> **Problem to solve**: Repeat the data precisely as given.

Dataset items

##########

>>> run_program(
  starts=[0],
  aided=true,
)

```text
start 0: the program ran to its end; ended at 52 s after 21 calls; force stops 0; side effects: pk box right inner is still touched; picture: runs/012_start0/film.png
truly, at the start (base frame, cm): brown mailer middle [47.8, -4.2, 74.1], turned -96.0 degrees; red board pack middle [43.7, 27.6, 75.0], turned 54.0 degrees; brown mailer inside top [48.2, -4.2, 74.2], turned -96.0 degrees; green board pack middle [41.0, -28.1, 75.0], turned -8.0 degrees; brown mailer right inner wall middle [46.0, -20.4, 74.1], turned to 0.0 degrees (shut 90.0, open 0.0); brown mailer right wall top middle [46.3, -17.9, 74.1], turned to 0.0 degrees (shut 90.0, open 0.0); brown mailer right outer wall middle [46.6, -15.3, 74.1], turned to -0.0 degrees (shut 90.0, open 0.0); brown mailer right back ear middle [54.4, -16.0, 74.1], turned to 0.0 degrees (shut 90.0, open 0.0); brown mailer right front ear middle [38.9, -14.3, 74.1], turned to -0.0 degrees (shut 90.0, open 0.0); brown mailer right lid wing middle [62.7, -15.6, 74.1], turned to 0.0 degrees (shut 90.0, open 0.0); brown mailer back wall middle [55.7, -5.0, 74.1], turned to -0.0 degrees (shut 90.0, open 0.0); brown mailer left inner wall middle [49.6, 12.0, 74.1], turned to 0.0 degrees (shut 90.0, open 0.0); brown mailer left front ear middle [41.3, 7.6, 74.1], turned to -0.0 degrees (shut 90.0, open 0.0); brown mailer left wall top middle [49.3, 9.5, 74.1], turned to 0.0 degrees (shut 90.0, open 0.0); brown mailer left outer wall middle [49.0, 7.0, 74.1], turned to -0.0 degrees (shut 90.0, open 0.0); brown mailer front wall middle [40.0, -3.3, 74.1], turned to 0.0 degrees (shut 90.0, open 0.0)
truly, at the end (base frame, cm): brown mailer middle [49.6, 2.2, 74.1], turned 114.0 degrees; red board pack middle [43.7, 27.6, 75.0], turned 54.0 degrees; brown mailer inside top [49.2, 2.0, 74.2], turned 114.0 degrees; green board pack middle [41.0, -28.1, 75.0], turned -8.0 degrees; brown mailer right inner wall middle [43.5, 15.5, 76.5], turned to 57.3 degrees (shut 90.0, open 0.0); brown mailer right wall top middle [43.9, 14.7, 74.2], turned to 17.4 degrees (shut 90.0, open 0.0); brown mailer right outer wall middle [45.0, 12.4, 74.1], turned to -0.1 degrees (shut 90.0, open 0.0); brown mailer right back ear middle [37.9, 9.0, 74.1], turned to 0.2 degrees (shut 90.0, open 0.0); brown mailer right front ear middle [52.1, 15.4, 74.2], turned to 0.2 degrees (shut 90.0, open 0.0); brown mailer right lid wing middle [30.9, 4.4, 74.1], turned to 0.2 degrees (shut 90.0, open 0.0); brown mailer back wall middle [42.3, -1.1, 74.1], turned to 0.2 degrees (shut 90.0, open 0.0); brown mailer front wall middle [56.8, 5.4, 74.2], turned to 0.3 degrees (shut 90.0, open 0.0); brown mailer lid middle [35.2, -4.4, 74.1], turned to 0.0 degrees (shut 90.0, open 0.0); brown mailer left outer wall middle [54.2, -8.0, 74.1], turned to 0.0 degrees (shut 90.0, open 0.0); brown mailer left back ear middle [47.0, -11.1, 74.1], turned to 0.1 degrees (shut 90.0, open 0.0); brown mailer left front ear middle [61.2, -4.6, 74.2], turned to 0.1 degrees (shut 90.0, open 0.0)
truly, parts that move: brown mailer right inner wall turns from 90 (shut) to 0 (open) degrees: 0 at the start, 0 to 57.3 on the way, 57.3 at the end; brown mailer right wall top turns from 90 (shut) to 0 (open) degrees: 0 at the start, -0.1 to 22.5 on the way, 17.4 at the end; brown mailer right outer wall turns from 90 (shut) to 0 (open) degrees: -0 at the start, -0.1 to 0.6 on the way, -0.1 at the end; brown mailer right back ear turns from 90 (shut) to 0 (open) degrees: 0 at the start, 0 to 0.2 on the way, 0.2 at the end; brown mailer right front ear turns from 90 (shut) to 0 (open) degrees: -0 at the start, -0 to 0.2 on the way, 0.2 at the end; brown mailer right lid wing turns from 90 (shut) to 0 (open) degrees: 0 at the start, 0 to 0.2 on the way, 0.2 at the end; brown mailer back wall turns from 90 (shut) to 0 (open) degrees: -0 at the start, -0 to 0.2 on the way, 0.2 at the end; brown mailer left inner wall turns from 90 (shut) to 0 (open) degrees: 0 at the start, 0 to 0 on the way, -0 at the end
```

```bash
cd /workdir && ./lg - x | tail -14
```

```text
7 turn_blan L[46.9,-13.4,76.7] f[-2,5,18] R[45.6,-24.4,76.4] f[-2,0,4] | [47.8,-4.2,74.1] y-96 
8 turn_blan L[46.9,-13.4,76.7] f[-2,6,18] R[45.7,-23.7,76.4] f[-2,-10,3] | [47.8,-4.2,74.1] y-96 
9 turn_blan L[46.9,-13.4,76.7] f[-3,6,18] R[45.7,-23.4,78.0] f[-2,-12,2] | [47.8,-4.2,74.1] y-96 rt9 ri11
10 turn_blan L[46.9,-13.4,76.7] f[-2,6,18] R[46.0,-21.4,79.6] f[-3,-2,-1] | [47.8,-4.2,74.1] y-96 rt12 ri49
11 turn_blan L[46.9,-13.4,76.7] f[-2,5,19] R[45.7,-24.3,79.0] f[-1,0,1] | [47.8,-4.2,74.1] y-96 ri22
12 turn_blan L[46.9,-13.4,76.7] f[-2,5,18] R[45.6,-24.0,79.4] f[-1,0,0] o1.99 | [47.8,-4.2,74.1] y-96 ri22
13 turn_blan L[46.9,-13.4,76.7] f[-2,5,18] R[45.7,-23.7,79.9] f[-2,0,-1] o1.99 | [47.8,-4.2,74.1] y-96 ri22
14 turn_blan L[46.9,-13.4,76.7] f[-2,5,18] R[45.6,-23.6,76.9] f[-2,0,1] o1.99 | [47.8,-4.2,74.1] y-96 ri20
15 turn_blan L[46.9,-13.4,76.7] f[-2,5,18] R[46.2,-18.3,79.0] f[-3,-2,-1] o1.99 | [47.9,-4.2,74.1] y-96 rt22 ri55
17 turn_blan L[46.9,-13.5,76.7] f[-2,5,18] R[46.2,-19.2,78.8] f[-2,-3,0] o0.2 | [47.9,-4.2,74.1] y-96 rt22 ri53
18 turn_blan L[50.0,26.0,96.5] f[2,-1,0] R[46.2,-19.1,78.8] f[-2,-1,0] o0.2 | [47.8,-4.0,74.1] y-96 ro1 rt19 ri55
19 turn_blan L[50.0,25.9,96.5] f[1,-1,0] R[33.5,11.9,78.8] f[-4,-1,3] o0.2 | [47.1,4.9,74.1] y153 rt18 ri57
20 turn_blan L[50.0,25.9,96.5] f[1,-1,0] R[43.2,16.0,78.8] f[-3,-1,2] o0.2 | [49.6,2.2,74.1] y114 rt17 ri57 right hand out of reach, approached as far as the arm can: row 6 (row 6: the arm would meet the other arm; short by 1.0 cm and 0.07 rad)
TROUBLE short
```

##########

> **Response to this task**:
>>> run_program(
  starts=[0],
  aided=true,
)

```text
start 0: the program ran to its end; ended at 52 s after 21 calls; force stops 0; side effects: pk box right inner is still touched; picture: runs/012_start0/film.png
truly, at the start (base frame, cm): brown mailer middle [47.8, -4.2, 74.1], turned -96.0 degrees; red board pack middle [43.7, 27.6, 75.0], turned 54.0 degrees; brown mailer inside top [48.2, -4.2, 74.2], turned -96.0 degrees; green board pack middle [41.0, -28.1, 75.0], turned -8.0 degrees; brown mailer right inner wall middle [46.0, -20.4, 74.1], turned to 0.0 degrees (shut 90.0, open 0.0); brown mailer right wall top middle [46.3, -17.9, 74.1], turned to 0.0 degrees (shut 90.0, open 0.0); brown mailer right outer wall middle [46.6, -15.3, 74.1], turned to -0.0 degrees (shut 90.0, open 0.0); brown mailer right back ear middle [54.4, -16.0, 74.1], turned to 0.0 degrees (shut 90.0, open 0.0); brown mailer right front ear middle [38.9, -14.3, 74.1], turned to -0.0 degrees (shut 90.0, open 0.0); brown mailer right lid wing middle [62.7, -15.6, 74.1], turned to 0.0 degrees (shut 90.0, open 0.0); brown mailer back wall middle [55.7, -5.0, 74.1], turned to -0.0 degrees (shut 90.0, open 0.0); brown mailer left inner wall middle [49.6, 12.0, 74.1], turned to 0.0 degrees (shut 90.0, open 0.0); brown mailer left front ear middle [41.3, 7.6, 74.1], turned to -0.0 degrees (shut 90.0, open 0.0); brown mailer left wall top middle [49.3, 9.5, 74.1], turned to 0.0 degrees (shut 90.0, open 0.0); brown mailer left outer wall middle [49.0, 7.0, 74.1], turned to -0.0 degrees (shut 90.0, open 0.0); brown mailer front wall middle [40.0, -3.3, 74.1], turned to 0.0 degrees (shut 90.0, open 0.0)
truly, at the end (base frame, cm): brown mailer middle [49.6, 2.2, 74.1], turned 114.0 degrees; red board pack middle [43.7, 27.6, 75.0], turned 54.0 degrees; brown mailer inside top [49.2, 2.0, 74.2], turned 114.0 degrees; green board pack middle [41.0, -28.1, 75.0], turned -8.0 degrees; brown mailer right inner wall middle [43.5, 15.5, 76.5], turned to 57.3 degrees (shut 90.0, open 0.0); brown mailer right wall top middle [43.9, 14.7, 74.2], turned to 17.4 degrees (shut 90.0, open 0.0); brown mailer right outer wall middle [45.0, 12.4, 74.1], turned to -0.1 degrees (shut 90.0, open 0.0); brown mailer right back ear middle [37.9, 9.0, 74.1], turned to 0.2 degrees (shut 90.0, open 0.0); brown mailer right front ear middle [52.1, 15.4, 74.2], turned to 0.2 degrees (shut 90.0, open 0.0); brown mailer right lid wing middle [30.9, 4.4, 74.1], turned to 0.2 degrees (shut 90.0, open 0.0); brown mailer back wall middle [42.3, -1.1, 74.1], turned to 0.2 degrees (shut 90.0, open 0.0); brown mailer front wall middle [56.8, 5.4, 74.2], turned to 0.3 degrees (shut 90.0, open 0.0); brown mailer lid middle [35.2, -4.4, 74.1], turned to 0.0 degrees (shut 90.0, open 0.0); brown mailer left outer wall middle [54.2, -8.0, 74.1], turned to 0.0 degrees (shut 90.0, open 0.0); brown mailer left back ear middle [47.0, -11.1, 74.1], turned to 0.1 degrees (shut 90.0, open 0.0); brown mailer left front ear middle [61.2, -4.6, 74.2], turned to 0.1 degrees (shut 90.0, open 0.0)
truly, parts that move: brown mailer right inner wall turns from 90 (shut) to 0 (open) degrees: 0 at the start, 0 to 57.3 on the way, 57.3 at the end; brown mailer right wall top turns from 90 (shut) to 0 (open) degrees: 0 at the start, -0.1 to 22.5 on the way, 17.4 at the end; brown mailer right outer wall turns from 90 (shut) to 0 (open) degrees: -0 at the start, -0.1 to 0.6 on the way, -0.1 at the end; brown mailer right back ear turns from 90 (shut) to 0 (open) degrees: 0 at the start, 0 to 0.2 on the way, 0.2 at the end; brown mailer right front ear turns from 90 (shut) to 0 (open) degrees: -0 at the start, -0 to 0.2 on the way, 0.2 at the end; brown mailer right lid wing turns from 90 (shut) to 0 (open) degrees: 0 at the start, 0 to 0.2 on the way, 0.2 at the end; brown mailer back wall turns from 90 (shut) to 0 (open) degrees: -0 at the start, -0 to 0.2 on the way, 0.2 at the end; brown mailer left inner wall turns from 90 (shut) to 0 (open) degrees: 0 at the start, 0 to 0 on the way, -0 at the end
```

```bash
cd /workdir && ./lg - x | tail -14
```

```text
7 turn_blan L[46.9,-13.4,76.7] f[-2,5,18] R[45.6,-24.4,76.4] f[-2,0,4] | [47.8,-4.2,74.1] y-96 
8 turn_blan L[46.9,-13.4,76.7] f[-2,6,18] R[45.7,-23.7,76.4] f[-2,-10,3] | [47.8,-4.2,74.1] y-96 
9 turn_blan L[46.9,-13.4,76.7] f[-3,6,18] R[45.7,-23.4,78.0] f[-2,-12,2] | [47.8,-4.2,74.1] y-96 rt9 ri11
10 turn_blan L[46.9,-13.4,76.7] f[-2,6,18] R[46.0,-21.4,79.6] f[-3,-2,-1] | [47.8,-4.2,74.1] y-96 rt12 ri49
11 turn_blan L[46.9,-13.4,76.7] f[-2,5,19] R[45.7,-24.3,79.0] f[-1,0,1] | [47.8,-4.2,74.1] y-96 ri22
12 turn_blan L[46.9,-13.4,76.7] f[-2,5,18] R[45.6,-24.0,79.4] f[-1,0,0] o1.99 | [47.8,-4.2,74.1] y-96 ri22
13 turn_blan L[46.9,-13.4,76.7] f[-2,5,18] R[45.7,-23.7,79.9] f[-2,0,-1] o1.99 | [47.8,-4.2,74.1] y-96 ri22
14 turn_blan L[46.9,-13.4,76.7] f[-2,5,18] R[45.6,-23.6,76.9] f[-2,0,1] o1.99 | [47.8,-4.2,74.1] y-96 ri20
15 turn_blan L[46.9,-13.4,76.7] f[-2,5,18] R[46.2,-18.3,79.0] f[-3,-2,-1] o1.99 | [47.9,-4.2,74.1] y-96 rt22 ri55
17 turn_blan L[46.9,-13.5,76.7] f[-2,5,18] R[46.2,-19.2,78.8] f[-2,-3,0] o0.2 | [47.9,-4.2,74.1] y-96 rt22 ri53
18 turn_blan L[50.0,26.0,96.5] f[2,-1,0] R[46.2,-19.1,78.8] f[-2,-1,0] o0.2 | [47.8,-4.0,74.1] y-96 ro1 rt19 ri55
19 turn_blan L[50.0,25.9,96.5] f[1,-1,0] R[33.5,11.9,78.8] f[-4,-1,3] o0.2 | [47.1,4.9,74.1] y153 rt18 ri57
20 turn_blan L[50.0,25.9,96.5] f[1,-1,0] R[43.2,16.0,78.8] f[-3,-1,2] o0.2 | [49.6,2.2,74.1] y114 rt17 ri57 right hand out of reach, approached as far as the arm can: row 6 (row 6: the arm would meet the other arm; short by 1.0 cm and 0.07 rad)
TROUBLE short
```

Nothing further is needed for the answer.